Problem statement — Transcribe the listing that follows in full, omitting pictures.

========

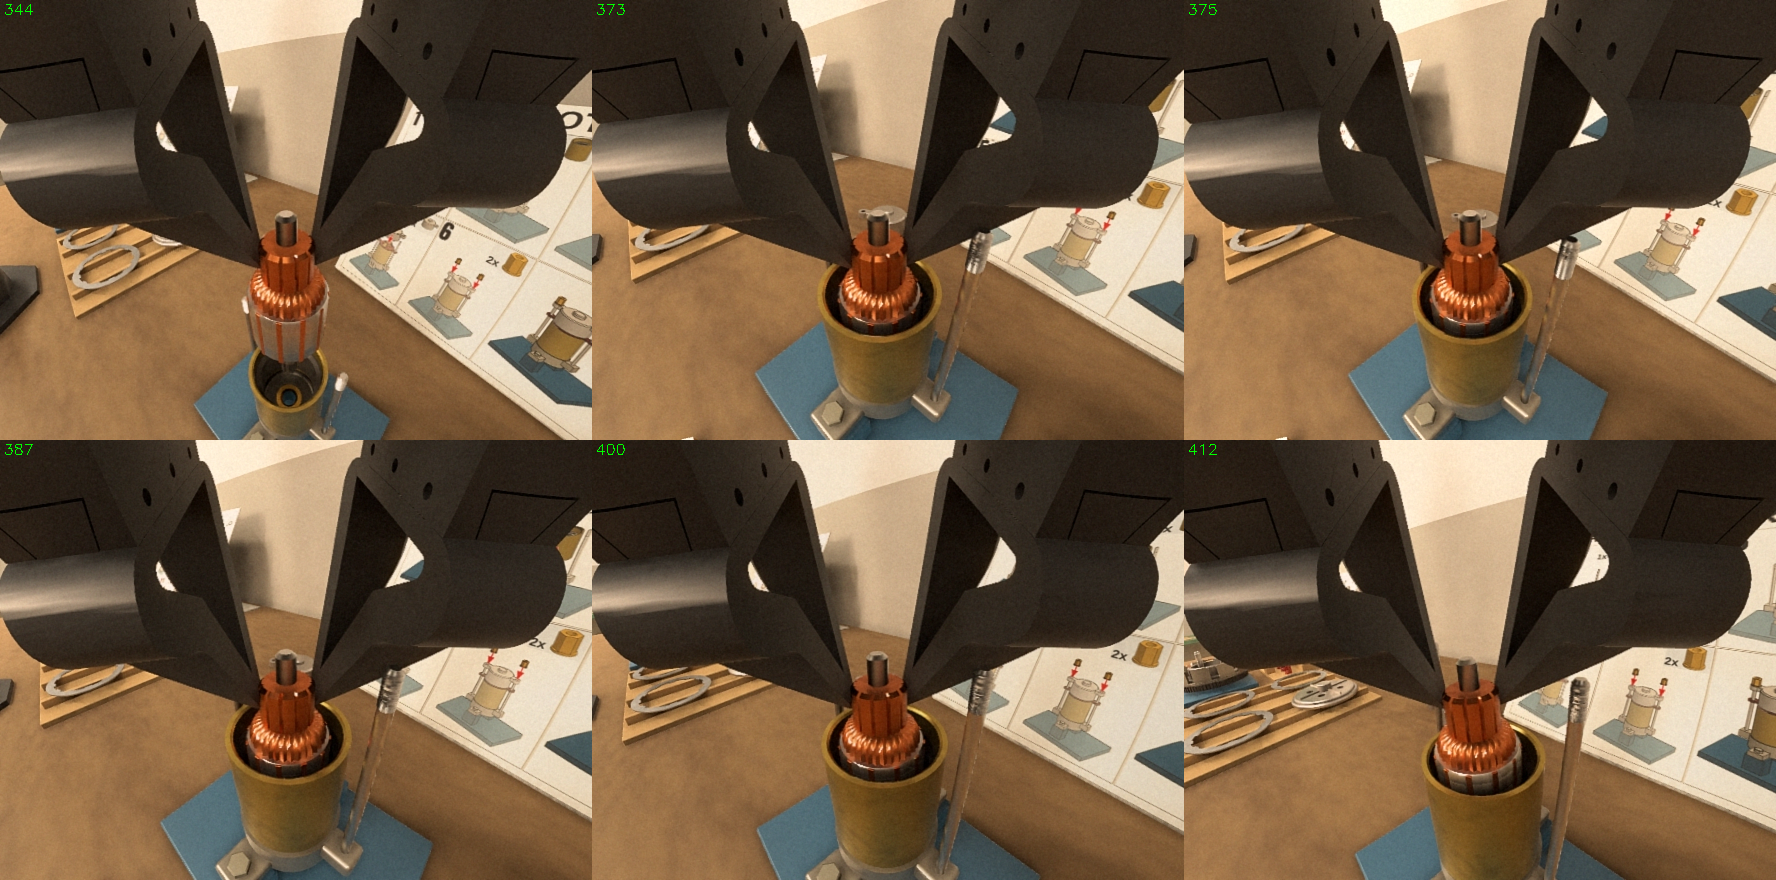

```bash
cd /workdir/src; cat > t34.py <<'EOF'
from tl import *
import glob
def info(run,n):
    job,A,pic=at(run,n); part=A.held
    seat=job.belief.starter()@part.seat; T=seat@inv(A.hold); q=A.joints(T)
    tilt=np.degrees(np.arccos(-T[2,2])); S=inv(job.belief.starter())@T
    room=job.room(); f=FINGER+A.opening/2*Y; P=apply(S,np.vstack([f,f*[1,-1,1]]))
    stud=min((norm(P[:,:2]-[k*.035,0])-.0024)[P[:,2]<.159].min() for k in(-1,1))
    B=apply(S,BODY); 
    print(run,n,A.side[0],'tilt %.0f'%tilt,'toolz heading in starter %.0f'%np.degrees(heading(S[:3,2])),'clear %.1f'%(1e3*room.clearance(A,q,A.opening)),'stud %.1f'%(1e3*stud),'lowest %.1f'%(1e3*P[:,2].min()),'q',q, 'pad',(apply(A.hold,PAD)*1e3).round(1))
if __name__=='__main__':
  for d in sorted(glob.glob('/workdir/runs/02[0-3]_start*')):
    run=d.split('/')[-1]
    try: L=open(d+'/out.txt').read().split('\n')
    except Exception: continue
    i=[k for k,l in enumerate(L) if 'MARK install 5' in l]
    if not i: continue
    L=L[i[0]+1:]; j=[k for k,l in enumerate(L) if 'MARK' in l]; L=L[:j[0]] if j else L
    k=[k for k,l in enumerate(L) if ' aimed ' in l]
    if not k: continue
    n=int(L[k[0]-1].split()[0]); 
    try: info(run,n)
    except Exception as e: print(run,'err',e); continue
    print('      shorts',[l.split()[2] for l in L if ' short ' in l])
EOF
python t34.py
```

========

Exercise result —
```bash
cd /workdir/src; cat > t34.py <<'EOF'
from tl import *
import glob
def info(run,n):
    job,A,pic=at(run,n); part=A.held
    seat=job.belief.starter()@part.seat; T=seat@inv(A.hold); q=A.joints(T)
    tilt=np.degrees(np.arccos(-T[2,2])); S=inv(job.belief.starter())@T
    room=job.room(); f=FINGER+A.opening/2*Y; P=apply(S,np.vstack([f,f*[1,-1,1]]))
    stud=min((norm(P[:,:2]-[k*.035,0])-.0024)[P[:,2]<.159].min() for k in(-1,1))
    B=apply(S,BODY); 
    print(run,n,A.side[0],'tilt %.0f'%tilt,'toolz heading in starter %.0f'%np.degrees(heading(S[:3,2])),'clear %.1f'%(1e3*room.clearance(A,q,A.opening)),'stud %.1f'%(1e3*stud),'lowest %.1f'%(1e3*P[:,2].min()),'q',q, 'pad',(apply(A.hold,PAD)*1e3).round(1))
if __name__=='__main__':
  for d in sorted(glob.glob('/workdir/runs/02[0-3]_start*')):
    run=d.split('/')[-1]
    try: L=open(d+'/out.txt').read().split('\n')
    except Exception: continue
    i=[k for k,l in enumerate(L) if 'MARK install 5' in l]
    if not i: continue
    L=L[i[0]+1:]; j=[k for k,l in enumerate(L) if 'MARK' in l]; L=L[:j[0]] if j else L
    k=[k for k,l in enumerate(L) if ' aimed ' in l]
    if not k: continue
    n=int(L[k[0]-1].split()[0]); 
    try: info(run,n)
    except Exception as e: print(run,'err',e); continue
    print('      shorts',[l.split()[2] for l in L if ' short ' in l])
EOF
python t34.py
```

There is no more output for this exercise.